1.   bankroet zn. 'faillissement', bn. 'failliet'
categorie:
leenwoord
Vnnl. banquerupt (zn.) [1524; MNHWS], vluchtich ende banckroeten (bn.) [1526; De Bruijn-van der Helm 1992], banckerouten (mv.) 'bankroete personen' [1540; WNT], bancqueroutte [1545; Stall.], banckerote [1555; Claes 1994a].
Ontleend aan Frans banqueroute 'faillissement' [1466] < Italiaans banca rotta, combinatie van het zn. banca (zie bank 2) en het bn. rotto 'gebroken, kapot, failliet', dat teruggaat op Latijn ruptus, verl.deelw. van rumpere 'breken', verwant met roven.
De Vroegnieuwnederlandse vorm banquerupt wijst op schriftelijke aanpassing aan het Latijn, dat men achter het Frans en het Italiaans herkende. De uitspraak is daarentegen, gezien de verdere attestaties, niet aangepast; in het Engels is dat wel gebeurd.
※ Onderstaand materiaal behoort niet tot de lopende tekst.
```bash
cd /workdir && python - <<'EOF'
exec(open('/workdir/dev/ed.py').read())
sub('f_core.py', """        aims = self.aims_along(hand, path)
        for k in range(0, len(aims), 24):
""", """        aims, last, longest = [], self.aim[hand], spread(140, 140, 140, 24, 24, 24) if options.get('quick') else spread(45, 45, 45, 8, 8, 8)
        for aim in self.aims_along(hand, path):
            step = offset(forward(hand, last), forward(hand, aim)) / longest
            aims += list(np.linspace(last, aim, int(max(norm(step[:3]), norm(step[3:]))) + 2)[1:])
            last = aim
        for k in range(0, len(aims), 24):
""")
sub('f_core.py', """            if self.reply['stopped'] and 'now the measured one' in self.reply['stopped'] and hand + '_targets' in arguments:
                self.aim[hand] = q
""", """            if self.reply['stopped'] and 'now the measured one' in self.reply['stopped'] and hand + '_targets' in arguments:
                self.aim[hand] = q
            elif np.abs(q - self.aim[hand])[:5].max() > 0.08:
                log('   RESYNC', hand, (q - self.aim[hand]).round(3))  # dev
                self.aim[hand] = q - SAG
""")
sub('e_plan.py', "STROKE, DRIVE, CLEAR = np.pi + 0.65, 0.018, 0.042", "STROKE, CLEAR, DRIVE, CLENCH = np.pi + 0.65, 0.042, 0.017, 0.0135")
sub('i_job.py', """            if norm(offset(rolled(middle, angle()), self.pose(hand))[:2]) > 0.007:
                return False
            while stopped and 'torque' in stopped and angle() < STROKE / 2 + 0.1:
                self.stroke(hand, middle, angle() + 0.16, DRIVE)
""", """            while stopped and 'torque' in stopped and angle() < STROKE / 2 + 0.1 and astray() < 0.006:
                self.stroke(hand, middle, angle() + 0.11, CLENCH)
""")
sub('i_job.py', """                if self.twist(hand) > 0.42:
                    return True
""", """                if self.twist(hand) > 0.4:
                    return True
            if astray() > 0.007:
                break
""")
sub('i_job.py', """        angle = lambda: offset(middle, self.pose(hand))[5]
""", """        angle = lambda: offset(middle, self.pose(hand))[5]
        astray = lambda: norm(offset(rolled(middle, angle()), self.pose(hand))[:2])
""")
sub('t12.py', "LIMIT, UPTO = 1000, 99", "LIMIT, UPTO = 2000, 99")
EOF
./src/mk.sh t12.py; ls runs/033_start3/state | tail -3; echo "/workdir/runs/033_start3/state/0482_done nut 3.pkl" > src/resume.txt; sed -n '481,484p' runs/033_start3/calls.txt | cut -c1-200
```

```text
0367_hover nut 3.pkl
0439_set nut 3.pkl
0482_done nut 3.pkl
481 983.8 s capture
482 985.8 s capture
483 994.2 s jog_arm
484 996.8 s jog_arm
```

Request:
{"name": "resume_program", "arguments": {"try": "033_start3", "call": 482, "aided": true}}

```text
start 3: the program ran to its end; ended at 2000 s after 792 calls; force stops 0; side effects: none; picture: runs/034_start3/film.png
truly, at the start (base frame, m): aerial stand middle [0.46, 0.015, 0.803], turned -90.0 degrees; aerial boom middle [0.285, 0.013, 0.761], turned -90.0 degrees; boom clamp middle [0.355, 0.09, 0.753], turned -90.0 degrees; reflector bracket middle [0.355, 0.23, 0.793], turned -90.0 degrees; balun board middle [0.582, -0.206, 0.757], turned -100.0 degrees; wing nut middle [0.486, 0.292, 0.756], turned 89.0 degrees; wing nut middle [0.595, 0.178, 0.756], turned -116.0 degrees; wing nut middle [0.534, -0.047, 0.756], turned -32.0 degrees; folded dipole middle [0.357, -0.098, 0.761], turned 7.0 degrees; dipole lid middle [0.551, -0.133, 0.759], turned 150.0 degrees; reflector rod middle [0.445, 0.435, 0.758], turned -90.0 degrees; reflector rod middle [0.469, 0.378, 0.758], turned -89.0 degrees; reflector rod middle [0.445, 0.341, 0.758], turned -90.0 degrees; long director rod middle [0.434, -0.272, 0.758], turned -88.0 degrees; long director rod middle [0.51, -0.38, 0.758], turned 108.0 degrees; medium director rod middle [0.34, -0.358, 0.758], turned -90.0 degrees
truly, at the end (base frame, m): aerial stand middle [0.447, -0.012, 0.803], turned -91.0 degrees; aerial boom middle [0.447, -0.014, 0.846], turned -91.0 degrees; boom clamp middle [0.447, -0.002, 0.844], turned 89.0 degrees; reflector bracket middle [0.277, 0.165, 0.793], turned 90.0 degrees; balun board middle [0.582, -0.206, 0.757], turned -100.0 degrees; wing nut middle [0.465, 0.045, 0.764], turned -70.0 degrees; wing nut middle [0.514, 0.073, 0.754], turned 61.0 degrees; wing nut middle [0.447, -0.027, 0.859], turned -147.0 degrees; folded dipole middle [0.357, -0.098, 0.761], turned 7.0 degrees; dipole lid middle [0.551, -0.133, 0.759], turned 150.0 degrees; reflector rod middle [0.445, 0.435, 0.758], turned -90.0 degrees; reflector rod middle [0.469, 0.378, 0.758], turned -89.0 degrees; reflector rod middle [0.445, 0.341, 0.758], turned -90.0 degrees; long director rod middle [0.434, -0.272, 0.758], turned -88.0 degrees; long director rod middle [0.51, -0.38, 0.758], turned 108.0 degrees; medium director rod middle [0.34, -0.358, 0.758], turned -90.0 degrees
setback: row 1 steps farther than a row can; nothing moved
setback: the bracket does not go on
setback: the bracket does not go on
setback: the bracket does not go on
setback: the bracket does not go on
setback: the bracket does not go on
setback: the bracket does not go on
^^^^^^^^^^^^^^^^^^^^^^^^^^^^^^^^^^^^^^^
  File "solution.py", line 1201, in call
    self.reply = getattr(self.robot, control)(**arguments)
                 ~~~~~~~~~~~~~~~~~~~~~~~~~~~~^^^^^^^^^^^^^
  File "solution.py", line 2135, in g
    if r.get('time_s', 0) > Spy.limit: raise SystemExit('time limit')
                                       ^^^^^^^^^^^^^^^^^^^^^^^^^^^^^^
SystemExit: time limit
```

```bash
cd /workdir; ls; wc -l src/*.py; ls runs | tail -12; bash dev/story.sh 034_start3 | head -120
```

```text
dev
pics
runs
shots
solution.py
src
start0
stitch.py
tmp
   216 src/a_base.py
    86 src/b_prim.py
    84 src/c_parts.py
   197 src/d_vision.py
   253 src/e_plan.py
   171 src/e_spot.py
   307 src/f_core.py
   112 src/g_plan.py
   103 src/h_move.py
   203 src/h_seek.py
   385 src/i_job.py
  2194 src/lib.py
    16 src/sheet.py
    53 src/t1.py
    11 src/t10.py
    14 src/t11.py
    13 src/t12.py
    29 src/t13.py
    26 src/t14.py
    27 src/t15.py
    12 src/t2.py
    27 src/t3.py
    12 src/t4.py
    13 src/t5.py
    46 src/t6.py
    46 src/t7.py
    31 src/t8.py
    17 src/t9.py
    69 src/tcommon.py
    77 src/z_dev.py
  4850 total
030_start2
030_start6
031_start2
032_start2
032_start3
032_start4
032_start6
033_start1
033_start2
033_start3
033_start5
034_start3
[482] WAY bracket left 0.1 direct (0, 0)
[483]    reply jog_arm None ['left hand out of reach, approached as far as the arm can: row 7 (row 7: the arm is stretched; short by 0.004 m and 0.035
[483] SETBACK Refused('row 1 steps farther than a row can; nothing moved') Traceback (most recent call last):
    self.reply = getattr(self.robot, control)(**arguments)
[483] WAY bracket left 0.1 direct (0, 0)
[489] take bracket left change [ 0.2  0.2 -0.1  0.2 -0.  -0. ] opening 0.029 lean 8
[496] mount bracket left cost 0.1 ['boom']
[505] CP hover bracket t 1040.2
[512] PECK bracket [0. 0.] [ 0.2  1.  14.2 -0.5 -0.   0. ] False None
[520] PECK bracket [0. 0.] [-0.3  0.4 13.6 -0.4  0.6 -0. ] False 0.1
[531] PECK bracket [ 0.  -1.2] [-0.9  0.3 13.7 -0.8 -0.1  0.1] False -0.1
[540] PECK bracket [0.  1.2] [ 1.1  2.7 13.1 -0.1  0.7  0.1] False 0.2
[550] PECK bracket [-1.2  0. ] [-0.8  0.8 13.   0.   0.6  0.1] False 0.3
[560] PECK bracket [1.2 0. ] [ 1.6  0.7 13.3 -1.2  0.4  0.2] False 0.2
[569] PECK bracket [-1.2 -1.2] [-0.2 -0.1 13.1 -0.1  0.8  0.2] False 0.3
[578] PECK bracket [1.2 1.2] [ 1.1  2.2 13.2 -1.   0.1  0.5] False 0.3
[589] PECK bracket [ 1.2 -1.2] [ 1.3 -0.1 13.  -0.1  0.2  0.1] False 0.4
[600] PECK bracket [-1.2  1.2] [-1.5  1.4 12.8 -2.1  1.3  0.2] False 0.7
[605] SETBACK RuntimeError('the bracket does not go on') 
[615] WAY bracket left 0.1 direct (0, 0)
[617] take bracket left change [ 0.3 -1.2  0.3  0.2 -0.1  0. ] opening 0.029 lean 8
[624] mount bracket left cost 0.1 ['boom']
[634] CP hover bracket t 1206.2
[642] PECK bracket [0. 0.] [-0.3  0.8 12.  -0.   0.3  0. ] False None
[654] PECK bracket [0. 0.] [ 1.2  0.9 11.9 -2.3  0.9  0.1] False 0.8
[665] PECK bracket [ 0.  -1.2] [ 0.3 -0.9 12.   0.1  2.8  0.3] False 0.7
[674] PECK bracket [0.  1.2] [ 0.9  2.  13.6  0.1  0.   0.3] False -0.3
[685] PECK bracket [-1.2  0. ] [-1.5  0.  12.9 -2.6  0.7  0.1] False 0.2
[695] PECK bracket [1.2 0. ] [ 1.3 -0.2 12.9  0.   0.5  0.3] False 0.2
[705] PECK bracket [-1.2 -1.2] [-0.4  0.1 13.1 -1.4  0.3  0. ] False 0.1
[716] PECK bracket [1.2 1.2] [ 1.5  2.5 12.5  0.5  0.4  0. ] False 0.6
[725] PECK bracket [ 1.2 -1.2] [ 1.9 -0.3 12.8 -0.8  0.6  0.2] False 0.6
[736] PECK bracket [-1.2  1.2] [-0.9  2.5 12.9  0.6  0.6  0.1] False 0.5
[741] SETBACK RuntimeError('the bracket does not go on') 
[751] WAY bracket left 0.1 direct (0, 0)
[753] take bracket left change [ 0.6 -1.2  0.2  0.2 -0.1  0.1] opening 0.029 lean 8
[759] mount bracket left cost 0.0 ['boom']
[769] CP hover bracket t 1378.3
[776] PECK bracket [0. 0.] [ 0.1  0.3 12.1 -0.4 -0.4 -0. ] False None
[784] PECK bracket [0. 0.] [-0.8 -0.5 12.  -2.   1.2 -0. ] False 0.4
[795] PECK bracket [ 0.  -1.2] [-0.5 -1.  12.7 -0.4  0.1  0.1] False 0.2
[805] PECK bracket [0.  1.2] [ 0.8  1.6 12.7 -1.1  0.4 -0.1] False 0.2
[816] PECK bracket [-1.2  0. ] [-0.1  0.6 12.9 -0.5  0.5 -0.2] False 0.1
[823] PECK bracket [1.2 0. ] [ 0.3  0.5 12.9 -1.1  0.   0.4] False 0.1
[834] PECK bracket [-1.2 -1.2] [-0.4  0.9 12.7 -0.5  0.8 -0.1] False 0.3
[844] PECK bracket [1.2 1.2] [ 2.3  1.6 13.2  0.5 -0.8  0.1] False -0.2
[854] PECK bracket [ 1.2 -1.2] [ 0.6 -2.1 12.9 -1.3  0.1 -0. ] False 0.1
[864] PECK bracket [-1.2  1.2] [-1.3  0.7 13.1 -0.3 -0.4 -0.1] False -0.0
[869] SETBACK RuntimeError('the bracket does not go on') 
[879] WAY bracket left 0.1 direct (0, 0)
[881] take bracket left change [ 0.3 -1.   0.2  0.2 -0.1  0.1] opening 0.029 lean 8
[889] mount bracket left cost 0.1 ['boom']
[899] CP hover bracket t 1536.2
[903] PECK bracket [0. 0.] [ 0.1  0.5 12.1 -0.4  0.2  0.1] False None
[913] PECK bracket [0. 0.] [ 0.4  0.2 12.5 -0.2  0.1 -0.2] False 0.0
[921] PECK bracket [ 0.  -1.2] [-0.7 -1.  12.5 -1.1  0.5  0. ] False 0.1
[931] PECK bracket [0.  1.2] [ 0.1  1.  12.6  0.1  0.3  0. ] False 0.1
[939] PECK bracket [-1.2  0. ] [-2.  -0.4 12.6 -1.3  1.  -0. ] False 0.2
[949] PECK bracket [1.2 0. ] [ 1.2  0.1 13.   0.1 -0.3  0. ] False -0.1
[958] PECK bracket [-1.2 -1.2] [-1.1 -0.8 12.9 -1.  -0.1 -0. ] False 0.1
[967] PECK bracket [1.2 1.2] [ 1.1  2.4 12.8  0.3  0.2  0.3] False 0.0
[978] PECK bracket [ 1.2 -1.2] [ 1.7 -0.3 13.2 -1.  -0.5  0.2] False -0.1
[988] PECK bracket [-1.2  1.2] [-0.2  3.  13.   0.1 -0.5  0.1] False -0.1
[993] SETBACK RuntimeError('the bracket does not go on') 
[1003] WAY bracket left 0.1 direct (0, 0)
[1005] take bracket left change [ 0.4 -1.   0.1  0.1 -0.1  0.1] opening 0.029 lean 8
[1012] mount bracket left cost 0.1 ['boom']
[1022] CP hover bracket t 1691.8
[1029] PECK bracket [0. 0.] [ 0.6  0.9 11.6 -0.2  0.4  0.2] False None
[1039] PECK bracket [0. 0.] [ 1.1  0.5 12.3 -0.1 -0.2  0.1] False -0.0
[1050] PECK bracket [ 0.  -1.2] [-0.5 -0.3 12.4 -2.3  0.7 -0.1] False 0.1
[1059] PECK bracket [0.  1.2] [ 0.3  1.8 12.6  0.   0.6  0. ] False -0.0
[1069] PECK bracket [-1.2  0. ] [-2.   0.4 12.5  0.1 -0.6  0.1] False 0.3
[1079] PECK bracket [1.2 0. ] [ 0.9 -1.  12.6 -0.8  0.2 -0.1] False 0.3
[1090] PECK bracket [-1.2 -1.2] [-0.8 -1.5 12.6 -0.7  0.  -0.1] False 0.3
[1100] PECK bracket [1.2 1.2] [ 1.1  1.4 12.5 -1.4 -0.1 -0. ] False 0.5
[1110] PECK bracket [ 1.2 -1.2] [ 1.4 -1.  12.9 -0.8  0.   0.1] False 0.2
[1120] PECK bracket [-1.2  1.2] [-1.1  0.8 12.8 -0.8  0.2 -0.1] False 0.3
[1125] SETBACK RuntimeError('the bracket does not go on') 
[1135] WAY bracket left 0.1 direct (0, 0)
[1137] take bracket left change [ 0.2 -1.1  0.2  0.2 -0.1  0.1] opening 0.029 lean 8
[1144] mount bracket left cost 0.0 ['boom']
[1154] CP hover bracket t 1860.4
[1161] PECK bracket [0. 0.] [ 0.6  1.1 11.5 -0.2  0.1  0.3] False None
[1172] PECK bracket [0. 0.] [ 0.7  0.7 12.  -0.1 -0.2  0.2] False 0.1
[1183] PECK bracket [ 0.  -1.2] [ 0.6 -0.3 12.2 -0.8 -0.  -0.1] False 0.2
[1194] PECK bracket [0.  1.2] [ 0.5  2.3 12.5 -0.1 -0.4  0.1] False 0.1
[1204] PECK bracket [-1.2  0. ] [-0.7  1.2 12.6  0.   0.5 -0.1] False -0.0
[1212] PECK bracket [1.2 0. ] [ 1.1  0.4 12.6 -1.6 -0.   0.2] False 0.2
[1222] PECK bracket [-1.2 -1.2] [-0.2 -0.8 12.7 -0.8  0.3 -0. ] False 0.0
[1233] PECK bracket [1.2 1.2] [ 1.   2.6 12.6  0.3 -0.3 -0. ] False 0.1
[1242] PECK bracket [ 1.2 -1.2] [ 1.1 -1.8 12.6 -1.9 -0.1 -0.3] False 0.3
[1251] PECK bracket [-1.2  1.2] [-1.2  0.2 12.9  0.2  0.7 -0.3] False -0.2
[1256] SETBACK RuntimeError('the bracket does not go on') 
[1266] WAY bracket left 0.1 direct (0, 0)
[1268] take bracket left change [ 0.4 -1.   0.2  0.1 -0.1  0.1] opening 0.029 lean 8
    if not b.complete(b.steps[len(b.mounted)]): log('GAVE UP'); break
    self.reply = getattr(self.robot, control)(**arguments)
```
De betekenis 'platzak, failliet' voor rotto bestaat in het Italiaans al sedert het begin van de 14e eeuw naast de betekenis 'gebroken, kapot', zie rut. De ook in moderne etymologische werken steeds weer herhaalde verklaring, dat de wisseltafel van een geldhandelaar werd stukgeslagen bij faillissement, komt voor verantwoording van de 18e-eeuwse Italiaanse rechtsgeleerde Domenico Azuni (1749-1827) (geciteerd in Viani) en moet naar het rijk der pseudo-etymologie verwezen worden.
bankroetier zn. 'hij die (ten gevolge van fraude) failliet gaat'. Vnnl. banckerotier [1582; Stall.], banqueroetiers (mv.) [1637; WNT vertureluren], Bancqueroutier, banck-breker/achter-uytvaerder [1654]. Ontleend aan Frans banqueroutier [1540; Rey].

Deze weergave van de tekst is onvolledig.